Jackie Gordon took over as coach of the North Stars in 1970-71 as Charlie Burns returned to the role of full-time center. Gordon had spent the past 17 years with Cleveland of the American Hockey League (AHL) as a player, player-coach, coach, and general manager and was a part of four AHL Calder Cup titles. Another significant newcomer to the Stars was Ted Harris, an outstanding defenseman who came to Minnesota from Montreal and assumed the role of captain on the North Stars.

The North Stars finished fourth during the regular season, only a point behind the third-place Flyers, good for an opening round playoff spot against the St. Louis Blues. After two previous post-season losses to the Blues, the North Stars finally prevailed, eliminating St. Louis in six games. The Stars then faced the Montreal Canadiens, who were heavily favored in the series. The Canadiens took the first game of the series by a score of 7-2. The outcome was no shock to anyone. However, the next game was a shocker. In the Forum in Montreal, Minnesota came away with a 6-3 victory. It was the first-ever win by one of the expansion teams over an established team in the playoffs.

Montreal took Game Three, in Minnesota, 6-3, but the North Stars evened the series with a 5-2 win in the fourth game. The hockey world was turning its attention to this series. Back on its home ice in Game Five, Montreal won, 6-1, and then returned to Minnesota with hopes of finishing off the North Stars in the sixth game.

The battle was a classic. Montreal broke a 2-2 tie when Rejean Houle banged home a rebound of Henri Richard’s shot with six-and-a-half minutes left in the second period. The Canadiens’ 3-2 lead held up into the closing minutes of the third period when the Stars pulled Maniago in favor of an extra attacker. As the final seconds ticked off, Ted Hampson carried the puck across the Montreal blue line.

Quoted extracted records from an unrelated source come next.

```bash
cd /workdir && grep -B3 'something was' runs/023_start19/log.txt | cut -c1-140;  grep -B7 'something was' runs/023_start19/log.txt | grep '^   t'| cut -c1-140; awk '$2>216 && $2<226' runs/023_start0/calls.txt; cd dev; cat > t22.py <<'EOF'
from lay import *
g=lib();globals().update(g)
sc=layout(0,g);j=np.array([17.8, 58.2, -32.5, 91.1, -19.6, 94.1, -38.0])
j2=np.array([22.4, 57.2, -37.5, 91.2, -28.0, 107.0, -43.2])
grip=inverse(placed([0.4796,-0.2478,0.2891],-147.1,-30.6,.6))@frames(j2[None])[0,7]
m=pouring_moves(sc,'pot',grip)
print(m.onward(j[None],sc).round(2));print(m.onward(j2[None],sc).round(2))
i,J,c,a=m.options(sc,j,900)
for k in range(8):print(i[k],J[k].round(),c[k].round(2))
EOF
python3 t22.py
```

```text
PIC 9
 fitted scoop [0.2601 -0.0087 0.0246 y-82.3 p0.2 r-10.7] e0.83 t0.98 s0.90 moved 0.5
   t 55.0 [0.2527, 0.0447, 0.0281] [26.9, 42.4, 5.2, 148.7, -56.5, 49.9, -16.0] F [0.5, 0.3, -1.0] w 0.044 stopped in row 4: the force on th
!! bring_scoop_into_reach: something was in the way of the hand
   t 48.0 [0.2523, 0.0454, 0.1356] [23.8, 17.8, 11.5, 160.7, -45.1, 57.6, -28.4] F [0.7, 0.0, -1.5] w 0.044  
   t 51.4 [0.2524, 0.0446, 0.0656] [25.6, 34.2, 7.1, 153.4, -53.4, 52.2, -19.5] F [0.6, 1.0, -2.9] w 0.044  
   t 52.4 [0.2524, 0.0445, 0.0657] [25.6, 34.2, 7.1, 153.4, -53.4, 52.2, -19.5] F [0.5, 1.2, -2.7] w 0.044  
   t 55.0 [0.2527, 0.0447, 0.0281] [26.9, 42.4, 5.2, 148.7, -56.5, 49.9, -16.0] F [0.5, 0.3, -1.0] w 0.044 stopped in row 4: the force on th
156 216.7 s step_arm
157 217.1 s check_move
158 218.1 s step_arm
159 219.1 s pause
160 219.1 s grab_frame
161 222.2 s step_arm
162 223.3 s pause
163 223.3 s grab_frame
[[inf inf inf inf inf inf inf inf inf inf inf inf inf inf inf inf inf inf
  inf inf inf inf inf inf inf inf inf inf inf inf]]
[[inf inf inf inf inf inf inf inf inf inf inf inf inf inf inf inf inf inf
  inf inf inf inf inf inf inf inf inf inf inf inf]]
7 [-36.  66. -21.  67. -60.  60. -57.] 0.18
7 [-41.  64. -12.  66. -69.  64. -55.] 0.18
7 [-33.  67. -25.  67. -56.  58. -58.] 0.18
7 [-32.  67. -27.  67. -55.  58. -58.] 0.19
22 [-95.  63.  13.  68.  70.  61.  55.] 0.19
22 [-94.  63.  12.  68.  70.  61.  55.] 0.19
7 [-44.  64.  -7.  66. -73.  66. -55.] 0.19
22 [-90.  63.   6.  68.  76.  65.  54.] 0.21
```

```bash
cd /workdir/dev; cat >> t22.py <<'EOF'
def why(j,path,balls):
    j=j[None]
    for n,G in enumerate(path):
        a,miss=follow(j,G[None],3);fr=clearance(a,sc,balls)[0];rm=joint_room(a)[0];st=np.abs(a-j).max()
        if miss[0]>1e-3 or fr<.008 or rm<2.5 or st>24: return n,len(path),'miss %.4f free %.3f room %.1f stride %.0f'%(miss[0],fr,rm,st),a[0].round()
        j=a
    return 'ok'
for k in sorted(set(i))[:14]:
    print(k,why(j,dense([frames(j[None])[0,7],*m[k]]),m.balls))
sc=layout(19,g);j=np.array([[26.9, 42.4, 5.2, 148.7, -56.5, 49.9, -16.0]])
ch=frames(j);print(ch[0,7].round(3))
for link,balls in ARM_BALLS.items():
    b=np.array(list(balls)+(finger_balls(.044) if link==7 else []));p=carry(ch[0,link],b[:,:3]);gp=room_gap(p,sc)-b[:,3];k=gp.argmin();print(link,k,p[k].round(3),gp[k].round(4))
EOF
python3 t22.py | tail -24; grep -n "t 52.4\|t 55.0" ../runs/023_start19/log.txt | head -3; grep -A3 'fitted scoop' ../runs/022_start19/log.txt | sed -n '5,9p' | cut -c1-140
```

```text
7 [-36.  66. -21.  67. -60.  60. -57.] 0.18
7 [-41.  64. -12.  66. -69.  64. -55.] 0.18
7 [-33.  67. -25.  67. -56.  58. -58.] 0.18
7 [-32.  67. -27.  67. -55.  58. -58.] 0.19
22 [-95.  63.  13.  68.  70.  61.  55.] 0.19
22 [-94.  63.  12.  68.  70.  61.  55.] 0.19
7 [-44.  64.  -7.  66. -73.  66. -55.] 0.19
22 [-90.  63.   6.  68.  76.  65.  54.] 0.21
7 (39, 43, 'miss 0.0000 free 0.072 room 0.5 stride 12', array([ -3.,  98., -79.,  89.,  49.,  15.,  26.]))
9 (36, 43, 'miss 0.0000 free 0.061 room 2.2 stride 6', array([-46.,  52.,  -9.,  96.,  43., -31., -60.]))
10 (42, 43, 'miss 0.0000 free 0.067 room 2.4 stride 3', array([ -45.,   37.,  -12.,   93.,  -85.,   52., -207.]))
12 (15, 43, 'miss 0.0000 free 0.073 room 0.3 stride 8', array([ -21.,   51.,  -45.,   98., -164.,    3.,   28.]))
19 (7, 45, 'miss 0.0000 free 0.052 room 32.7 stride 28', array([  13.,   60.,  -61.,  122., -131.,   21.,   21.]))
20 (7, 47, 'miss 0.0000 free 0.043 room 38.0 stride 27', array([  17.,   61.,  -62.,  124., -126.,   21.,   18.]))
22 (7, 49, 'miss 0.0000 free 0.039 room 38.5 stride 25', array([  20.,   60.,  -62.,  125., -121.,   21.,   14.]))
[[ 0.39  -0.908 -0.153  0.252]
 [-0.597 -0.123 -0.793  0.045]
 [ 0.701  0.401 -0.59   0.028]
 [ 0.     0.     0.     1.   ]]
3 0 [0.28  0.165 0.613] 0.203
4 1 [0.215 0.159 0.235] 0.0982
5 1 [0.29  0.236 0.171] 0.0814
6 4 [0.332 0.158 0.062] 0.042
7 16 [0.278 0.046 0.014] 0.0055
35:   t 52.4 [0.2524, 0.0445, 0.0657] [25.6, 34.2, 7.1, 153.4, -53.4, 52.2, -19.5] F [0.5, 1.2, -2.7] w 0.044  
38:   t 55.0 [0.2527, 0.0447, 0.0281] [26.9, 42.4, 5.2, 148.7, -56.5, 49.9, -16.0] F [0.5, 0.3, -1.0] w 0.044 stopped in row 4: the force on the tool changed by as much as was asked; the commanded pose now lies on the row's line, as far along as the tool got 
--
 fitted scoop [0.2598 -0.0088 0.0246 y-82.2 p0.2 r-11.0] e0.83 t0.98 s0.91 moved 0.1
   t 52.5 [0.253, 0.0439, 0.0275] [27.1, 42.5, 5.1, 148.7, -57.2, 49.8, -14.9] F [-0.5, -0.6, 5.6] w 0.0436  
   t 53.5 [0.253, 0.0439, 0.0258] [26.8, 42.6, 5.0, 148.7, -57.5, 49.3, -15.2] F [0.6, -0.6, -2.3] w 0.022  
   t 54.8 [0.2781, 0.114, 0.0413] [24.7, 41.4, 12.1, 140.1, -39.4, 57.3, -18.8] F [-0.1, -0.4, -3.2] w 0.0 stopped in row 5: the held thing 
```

Hampson sent a pass toward Jude Drouin, who was breaking toward the goal. Being checked, Drouin was unable to get his stick on the puck. It hit his skate and squirted back to Hampson with one second left on the clock. Hampson lifted the puck over a sprawling Ken Dryden, the Montreal goalie, and into the net—but the red light to signify a goal never went on. The green light indicating that time had expired had registered first.

The North Stars argued that the puck had gone in before the clock ran out, but referee Bill Friday held firm and did not allow the goal. On the basis of that call, Montreal won the game and the series. The Canadiens went on to defeat the Black Hawks in the Finals for their third Stanley Cup championship in four years.

But the Minnesota North Stars had earned the respect of their peers as well as fans across North America. The series with Montreal was a turning point—not just for North Stars but for all of the class of 1967-68.

No longer were the newcomers considered to be expansion teams. From this point forward, they were the equals of the others in the National Hockey League.